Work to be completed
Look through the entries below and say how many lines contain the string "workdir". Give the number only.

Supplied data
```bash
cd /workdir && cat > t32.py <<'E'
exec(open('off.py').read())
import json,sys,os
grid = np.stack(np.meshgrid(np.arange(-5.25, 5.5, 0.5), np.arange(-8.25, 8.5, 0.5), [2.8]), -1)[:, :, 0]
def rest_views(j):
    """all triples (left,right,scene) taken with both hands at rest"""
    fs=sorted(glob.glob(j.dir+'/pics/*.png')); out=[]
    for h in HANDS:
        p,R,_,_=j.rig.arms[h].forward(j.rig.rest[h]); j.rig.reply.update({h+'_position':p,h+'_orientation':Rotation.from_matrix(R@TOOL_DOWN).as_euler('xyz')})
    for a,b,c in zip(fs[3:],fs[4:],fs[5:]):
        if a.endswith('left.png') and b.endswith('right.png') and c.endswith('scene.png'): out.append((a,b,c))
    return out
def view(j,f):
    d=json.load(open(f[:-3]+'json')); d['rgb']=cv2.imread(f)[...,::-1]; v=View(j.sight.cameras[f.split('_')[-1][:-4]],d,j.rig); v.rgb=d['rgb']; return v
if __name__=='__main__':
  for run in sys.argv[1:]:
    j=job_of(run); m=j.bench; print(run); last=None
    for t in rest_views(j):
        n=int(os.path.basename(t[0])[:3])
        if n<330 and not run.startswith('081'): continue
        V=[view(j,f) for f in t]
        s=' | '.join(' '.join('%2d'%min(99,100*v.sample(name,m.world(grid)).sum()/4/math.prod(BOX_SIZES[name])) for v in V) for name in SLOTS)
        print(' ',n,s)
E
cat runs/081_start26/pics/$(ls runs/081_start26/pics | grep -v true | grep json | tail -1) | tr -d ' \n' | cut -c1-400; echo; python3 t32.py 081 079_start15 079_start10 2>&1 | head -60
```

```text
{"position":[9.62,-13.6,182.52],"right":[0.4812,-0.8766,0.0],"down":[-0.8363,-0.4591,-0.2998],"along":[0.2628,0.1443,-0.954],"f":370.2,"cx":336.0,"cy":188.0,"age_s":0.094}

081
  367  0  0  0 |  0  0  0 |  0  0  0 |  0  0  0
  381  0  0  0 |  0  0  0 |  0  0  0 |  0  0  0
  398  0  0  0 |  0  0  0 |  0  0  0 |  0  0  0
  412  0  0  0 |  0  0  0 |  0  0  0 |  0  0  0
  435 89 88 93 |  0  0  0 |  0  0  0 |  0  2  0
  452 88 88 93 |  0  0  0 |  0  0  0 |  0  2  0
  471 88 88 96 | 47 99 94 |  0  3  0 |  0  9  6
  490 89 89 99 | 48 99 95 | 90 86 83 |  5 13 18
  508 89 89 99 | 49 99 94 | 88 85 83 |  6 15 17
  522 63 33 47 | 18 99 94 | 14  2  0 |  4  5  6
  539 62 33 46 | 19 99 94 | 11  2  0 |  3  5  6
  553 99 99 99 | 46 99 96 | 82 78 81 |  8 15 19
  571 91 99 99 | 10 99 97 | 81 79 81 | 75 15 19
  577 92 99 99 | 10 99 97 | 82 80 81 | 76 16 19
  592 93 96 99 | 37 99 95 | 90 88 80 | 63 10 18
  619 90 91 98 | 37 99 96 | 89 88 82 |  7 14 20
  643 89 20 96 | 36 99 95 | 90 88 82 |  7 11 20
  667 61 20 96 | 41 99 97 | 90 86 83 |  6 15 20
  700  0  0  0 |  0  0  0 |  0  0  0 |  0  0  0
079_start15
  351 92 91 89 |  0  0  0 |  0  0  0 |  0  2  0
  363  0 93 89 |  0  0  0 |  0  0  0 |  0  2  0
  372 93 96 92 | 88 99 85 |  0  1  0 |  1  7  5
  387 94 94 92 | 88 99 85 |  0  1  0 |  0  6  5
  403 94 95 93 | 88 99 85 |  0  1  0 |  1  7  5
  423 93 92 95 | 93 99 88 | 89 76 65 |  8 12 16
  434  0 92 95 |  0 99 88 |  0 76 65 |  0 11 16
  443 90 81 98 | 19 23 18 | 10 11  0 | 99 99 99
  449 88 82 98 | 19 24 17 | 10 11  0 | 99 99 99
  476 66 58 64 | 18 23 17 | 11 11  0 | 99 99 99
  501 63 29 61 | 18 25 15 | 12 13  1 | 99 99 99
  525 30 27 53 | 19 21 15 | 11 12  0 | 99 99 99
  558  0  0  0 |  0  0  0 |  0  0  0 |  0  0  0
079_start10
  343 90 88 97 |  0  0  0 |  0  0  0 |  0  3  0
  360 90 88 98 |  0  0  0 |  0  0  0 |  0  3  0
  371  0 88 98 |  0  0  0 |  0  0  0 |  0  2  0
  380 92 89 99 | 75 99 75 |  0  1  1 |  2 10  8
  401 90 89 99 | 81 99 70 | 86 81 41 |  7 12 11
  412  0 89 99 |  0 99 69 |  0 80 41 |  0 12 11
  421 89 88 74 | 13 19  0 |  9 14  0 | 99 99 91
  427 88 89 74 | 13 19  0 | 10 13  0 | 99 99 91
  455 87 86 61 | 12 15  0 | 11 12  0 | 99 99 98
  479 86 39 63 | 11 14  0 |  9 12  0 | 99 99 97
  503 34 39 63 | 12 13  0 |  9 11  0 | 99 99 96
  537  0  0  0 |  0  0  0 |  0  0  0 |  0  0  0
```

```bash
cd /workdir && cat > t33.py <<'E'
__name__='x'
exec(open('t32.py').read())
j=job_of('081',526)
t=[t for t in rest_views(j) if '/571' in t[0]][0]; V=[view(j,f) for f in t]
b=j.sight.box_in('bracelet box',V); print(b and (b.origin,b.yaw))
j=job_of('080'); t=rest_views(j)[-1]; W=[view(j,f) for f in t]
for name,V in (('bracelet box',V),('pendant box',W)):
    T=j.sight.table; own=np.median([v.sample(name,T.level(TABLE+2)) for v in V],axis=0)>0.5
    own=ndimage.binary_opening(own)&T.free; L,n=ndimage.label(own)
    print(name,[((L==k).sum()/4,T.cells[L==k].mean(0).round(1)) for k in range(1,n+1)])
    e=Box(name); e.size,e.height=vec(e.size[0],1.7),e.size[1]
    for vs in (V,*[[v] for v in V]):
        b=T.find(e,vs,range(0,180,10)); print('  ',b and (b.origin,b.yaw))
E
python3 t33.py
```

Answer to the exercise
2